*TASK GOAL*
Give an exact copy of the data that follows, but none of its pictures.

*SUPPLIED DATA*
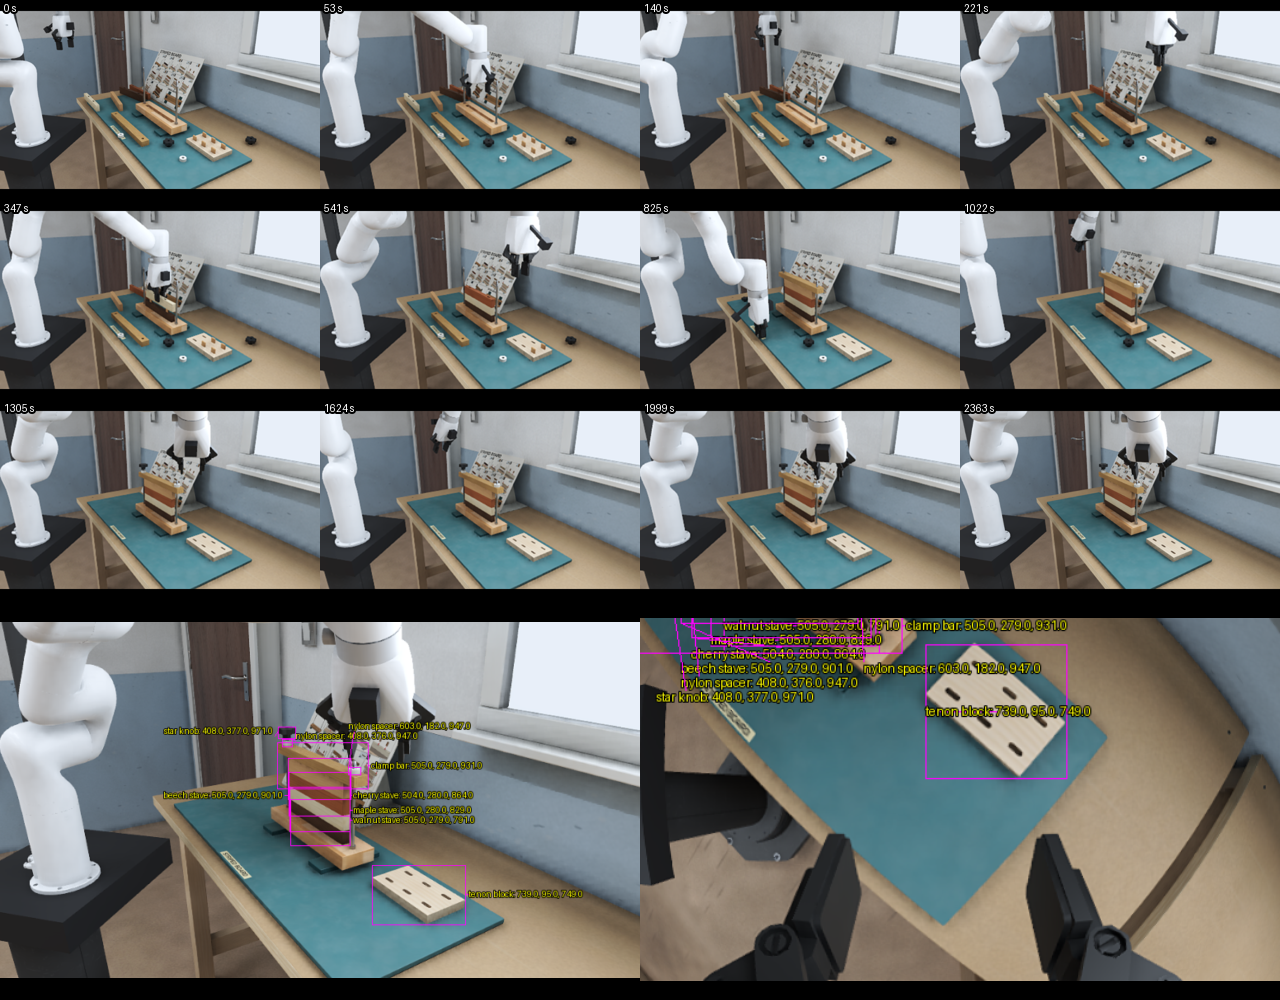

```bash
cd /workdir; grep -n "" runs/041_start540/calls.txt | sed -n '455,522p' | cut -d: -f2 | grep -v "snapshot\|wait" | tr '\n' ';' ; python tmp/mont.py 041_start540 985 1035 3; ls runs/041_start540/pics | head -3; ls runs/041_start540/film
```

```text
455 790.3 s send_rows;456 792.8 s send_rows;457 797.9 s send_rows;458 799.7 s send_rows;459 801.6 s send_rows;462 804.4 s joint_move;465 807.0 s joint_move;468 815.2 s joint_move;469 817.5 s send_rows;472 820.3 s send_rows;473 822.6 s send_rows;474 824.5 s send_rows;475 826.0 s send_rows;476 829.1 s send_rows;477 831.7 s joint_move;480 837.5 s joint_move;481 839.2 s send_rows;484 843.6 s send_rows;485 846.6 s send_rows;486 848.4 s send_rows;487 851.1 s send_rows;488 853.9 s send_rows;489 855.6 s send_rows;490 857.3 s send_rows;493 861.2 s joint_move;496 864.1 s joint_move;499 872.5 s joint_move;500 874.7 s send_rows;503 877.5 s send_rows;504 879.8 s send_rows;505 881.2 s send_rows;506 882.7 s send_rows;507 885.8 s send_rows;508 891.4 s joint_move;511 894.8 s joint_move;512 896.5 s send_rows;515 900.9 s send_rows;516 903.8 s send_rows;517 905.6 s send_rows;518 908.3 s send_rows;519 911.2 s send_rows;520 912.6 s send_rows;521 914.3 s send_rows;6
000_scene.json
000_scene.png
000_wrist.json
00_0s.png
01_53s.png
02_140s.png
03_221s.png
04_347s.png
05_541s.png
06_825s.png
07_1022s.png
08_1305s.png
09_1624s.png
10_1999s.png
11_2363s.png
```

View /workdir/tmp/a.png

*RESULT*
```bash
cd /workdir; grep -n "" runs/041_start540/calls.txt | sed -n '455,522p' | cut -d: -f2 | grep -v "snapshot\|wait" | tr '\n' ';' ; python tmp/mont.py 041_start540 985 1035 3; ls runs/041_start540/pics | head -3; ls runs/041_start540/film
```

```text
455 790.3 s send_rows;456 792.8 s send_rows;457 797.9 s send_rows;458 799.7 s send_rows;459 801.6 s send_rows;462 804.4 s joint_move;465 807.0 s joint_move;468 815.2 s joint_move;469 817.5 s send_rows;472 820.3 s send_rows;473 822.6 s send_rows;474 824.5 s send_rows;475 826.0 s send_rows;476 829.1 s send_rows;477 831.7 s joint_move;480 837.5 s joint_move;481 839.2 s send_rows;484 843.6 s send_rows;485 846.6 s send_rows;486 848.4 s send_rows;487 851.1 s send_rows;488 853.9 s send_rows;489 855.6 s send_rows;490 857.3 s send_rows;493 861.2 s joint_move;496 864.1 s joint_move;499 872.5 s joint_move;500 874.7 s send_rows;503 877.5 s send_rows;504 879.8 s send_rows;505 881.2 s send_rows;506 882.7 s send_rows;507 885.8 s send_rows;508 891.4 s joint_move;511 894.8 s joint_move;512 896.5 s send_rows;515 900.9 s send_rows;516 903.8 s send_rows;517 905.6 s send_rows;518 908.3 s send_rows;519 911.2 s send_rows;520 912.6 s send_rows;521 914.3 s send_rows;6
000_scene.json
000_scene.png
000_wrist.json
00_0s.png
01_53s.png
02_140s.png
03_221s.png
04_347s.png
05_541s.png
06_825s.png
07_1022s.png
08_1305s.png
09_1624s.png
10_1999s.png
11_2363s.png
```

View /workdir/tmp/a.png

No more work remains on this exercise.